Around 80 percent of business transactions in the country are already in U.S. dollars. Mushayavanhu aims for ZiG to bring stability and address the currency crisis.

He pledges to adhere to the central bank’s constitutional mandate, avoiding quasi-fiscal activities to prevent inflation and exchange rate instability. He expressed concerns that the ZiG’s appreciation against the U.S. dollar might lead to deflation, as strengthening currency may deter price hikes.

Since abandoning its local dollar in 2009 for a multi-currency system, Zimbabwe has faced persistent high inflation and currency woes. Many Zimbabweans are indifferent about the ZiG and question its potential success compared to the failed bond notes.

Investment banker Nigel Chanakira, speaking on state radio, believes the new central bank governor deserves a chance to revive the local currency. Success will be measured by whether Mushayavanhu can restore public preference and confidence in ZiG over the U.S. dollar.

“Change is here with the new currency. We must give the new governor a fighting chance,” Chanakira stated, addressing public doubts about the governor’s ability to handle the currency crisis.

He emphasized the need for measures to gradually promote ZiG’s use, aiming for a return to a single currency by 2030.

Mushayavanhu plans to boost demand for ZiG by mandating companies to settle half of their taxes on Quarterly Payment Dates in ZiG. He anticipates increased ZiG demand in the second half of the year as companies pay half of their quarterly taxes in ZiG. This move aims to reduce U.S. dollar usage in the economy from 80 to 70 percent by year-end.
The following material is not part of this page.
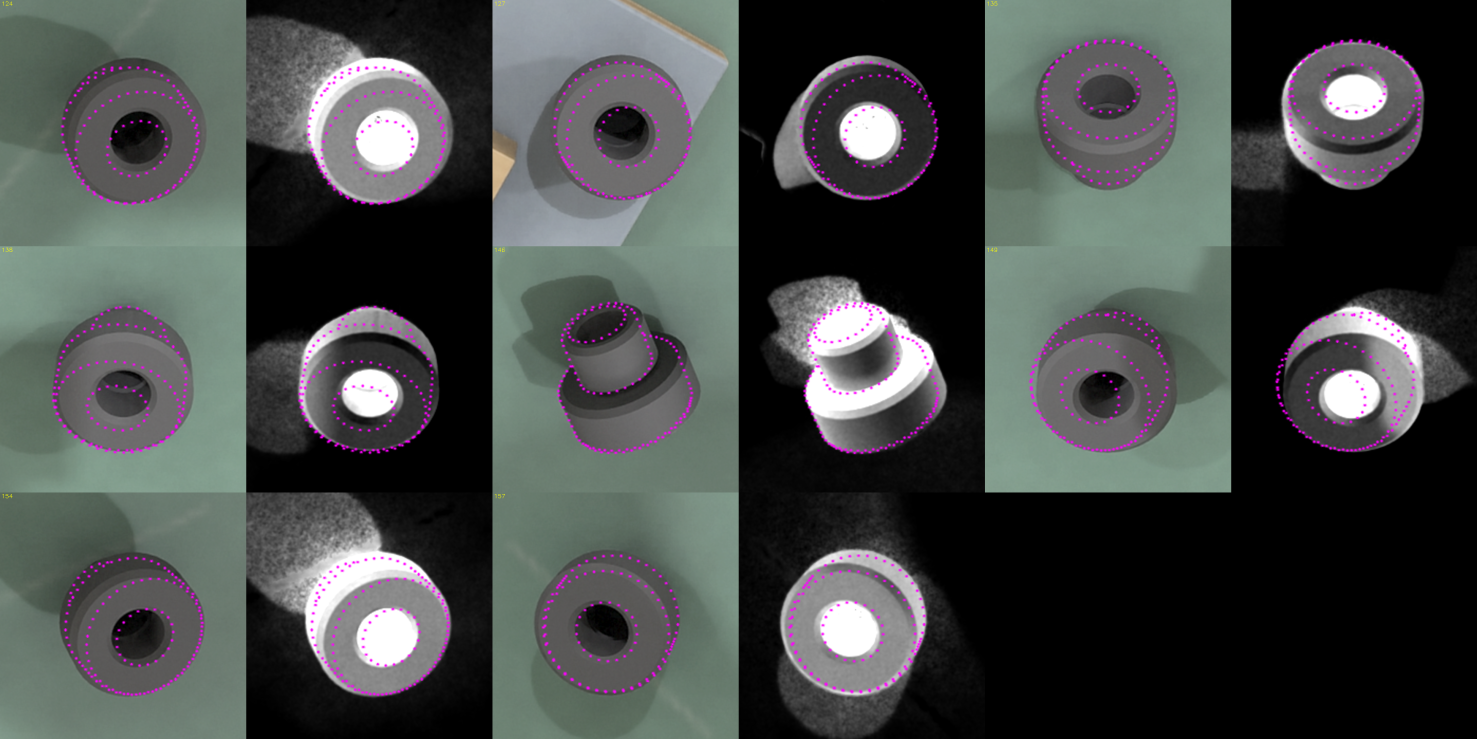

Mushayavanhu expects a U.S. dollar to ZiG ratio of 60:40 next year, and 50:50 the following year, indicating growing acceptance.

Finance Minister Mthuli Ncube plans targeted policy interventions to bolster ZiG usage, including specifying fees and taxes payable in ZiG. He also aims to designate certain services purchasable in ZiG to boost local currency demand.

He said the new currency and the cut in interest rates from 130 percent to 20 percent were part of the broader measures towards the country’s long-term de-dollarization agenda.

Economist Brains Muchemwa is optimistic about the new currency.

“With the right safeguards, curtailing unproductive money supply growth and the government taking a leading role in supporting widespread demand of the new currency, stabilizing the ZiG exchange rate shouldn’t be a big task,” he told Xinhua.

Nyasha Kaseke, another economist, told Xinhua that ZiG may be the panacea to Zimbabwe’s currency crisis if the economy increases its demand for ZiG.

“The government should lead in making sure that fuel is priced in ZiG and is bought using ZiG. Let’s create demand for our ZiG currency for it to have value,” said Kaseke, who is also the director of the Faculty of Business Studies at the University of Zimbabwe.